The news comes as OPEC cornerstone Saudi Arabia is reported to be lobbying to extend the production cuts by OPEC and some non-OPEC states brokered in late 2016 and currently slated to run until this June.

Instituted to tighten global oil supply and stabilise prices, the agreement has seen OPEC crude production fall by 153,000 bbl/day month on month in March, according to OPEC Secretariat data based on secondary sources.

The most significant drop was seen in Libya, where the country’s largest oilfield, El Sharara, is said to have gone offline amid conflict.

Despite the sharp projected uptick in non-OPEC supply through to 2019, the investment decision on many of those projects had been made in a different era for crude oil, OPEC said.

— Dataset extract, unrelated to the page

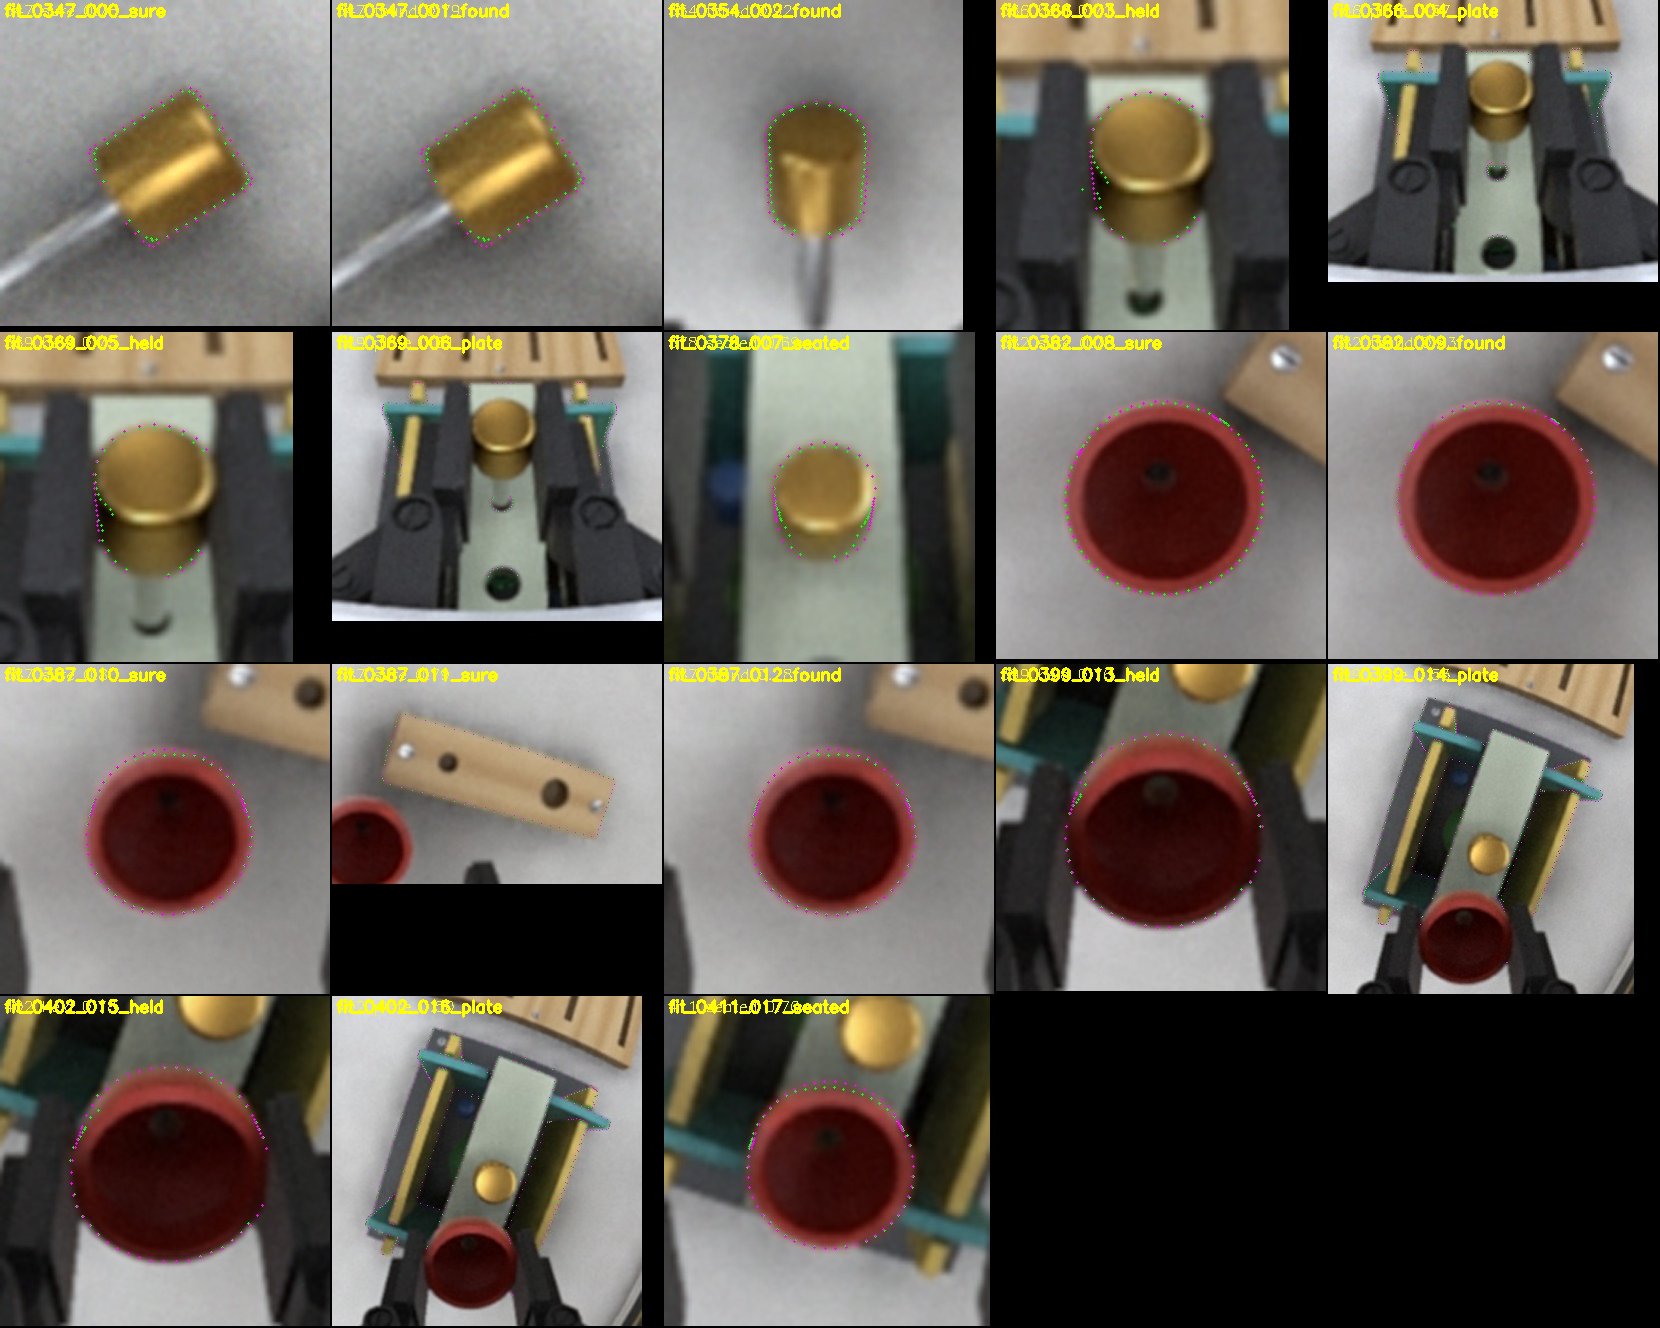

“Many of these projects, costing billions of dollars and taking many years to bring online, were initiated back when oil prices traded at $100/bbl,” the group said in its monthly oil report.

The cartel cut its estimates of 2016 non-OPEC supply by 30,000 bbl/day to 57.32m bbl/day, a year on year contraction of 690,000 bbl/day, while global demand growth for the year were left broadly unchanged at 1.38m bbl/day at an average of 95.05m bbl/day.

Oil demand growth among OECD nations for 2017 was left unchanged from OPEC’s previous estimate at an increase of 240,000 bbl/day year on year, with a projected third-quarter peak buoyed by the US summer driving season.

The only section of OECD nations where oil demand is expected to contract year on year in 2017 is Asia Pacific – comprising South Korea and Japan – due to a drop in Japanese demand.

Preliminary data for February also showed a decrease in demand of 150,000 bbl/day year on year for the four key European economies, as declines in Italy and the UK offset growth in France and Germany.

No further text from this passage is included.